We saw the logarithmic time complexity in the example of binary search. Here is an example where fn3 has logarithmic run-time complexity as well:

public static int fn3(int n){
   for (int i = 1; i < n; i = i * 3){
      n = n + i;
   }
   return n;
}

To see this complexity, make a pattern for various values of \(n\) and check how many times the loop body executes.

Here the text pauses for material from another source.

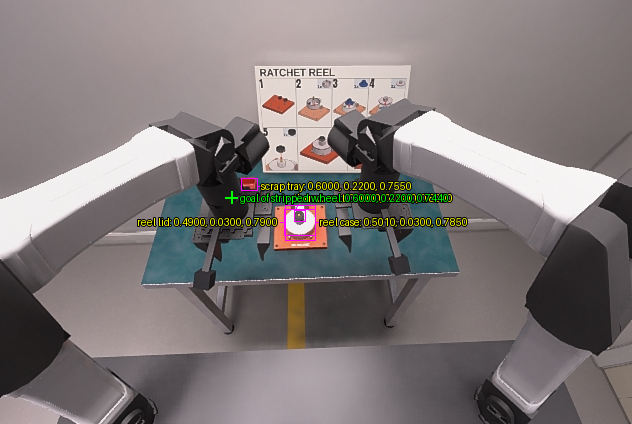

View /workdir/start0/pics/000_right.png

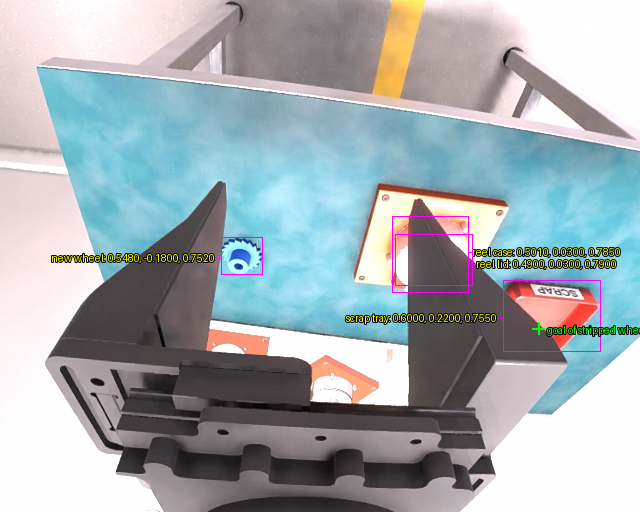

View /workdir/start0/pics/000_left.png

\(n\)	Time Loop Body Executes
\(27\)	\(3\) (i = 1, 3, 9, 27)
\(28\)	\(4\) (i = 1, 3, 9, 27, 81)
\(29-81\)	\(4\) (i = 1, 3, 9, 27, 81)
\(82\)	\(5\) (i = 1, 3, 9, 27, 81, 243)
\(83-243\)	\(5\) (i = 1, 3, 9, 27, 81, 243)
\(244\)	\(6\) (i = 1, 3, 9, 27, 81, 243, 729)
\(245-729\)	\(6\) (i = 1, 3, 9, 27, 81, 243, 729)
\(730\)	\(7\) (i = 1, 3, 9, 27, 81, 243, 2187)

We see the effect of the logarithm when we look at this table, as the range during which the same complexity applies gets larger and larger as we look down the table.

Linear \(\theta (n)\)#

We saw this time complexity in the example of sequential search. Here is another example where fn4 also has linear run-time complexity:

public static int fn4(int n){
   for (int i = 1; i < n / 2; i++){
       n = n + i;
   }
   return n;
}

The loop body will always execute \(⌊n / 2⌋\) times. Since we drop constants, this means the complexity is in \(\theta (n)\).

Linear Logarithmic \(\theta (n \log n)\)#

The usual quicker sorting algorithms fall in this category, of which we will see an example in a future chapter. Here is an example of a Java method whose run-time is in \(θ(n \log ⁡n)\):

public static int fn5(int n){
   for (int i = n; i > 0; i = i / 2){
      for (int j = 1; j < n; j++){
          n = n + i;
      }
   }
   return n;
}

A table can be used to visualize what is happening to help us build the model for the complexity.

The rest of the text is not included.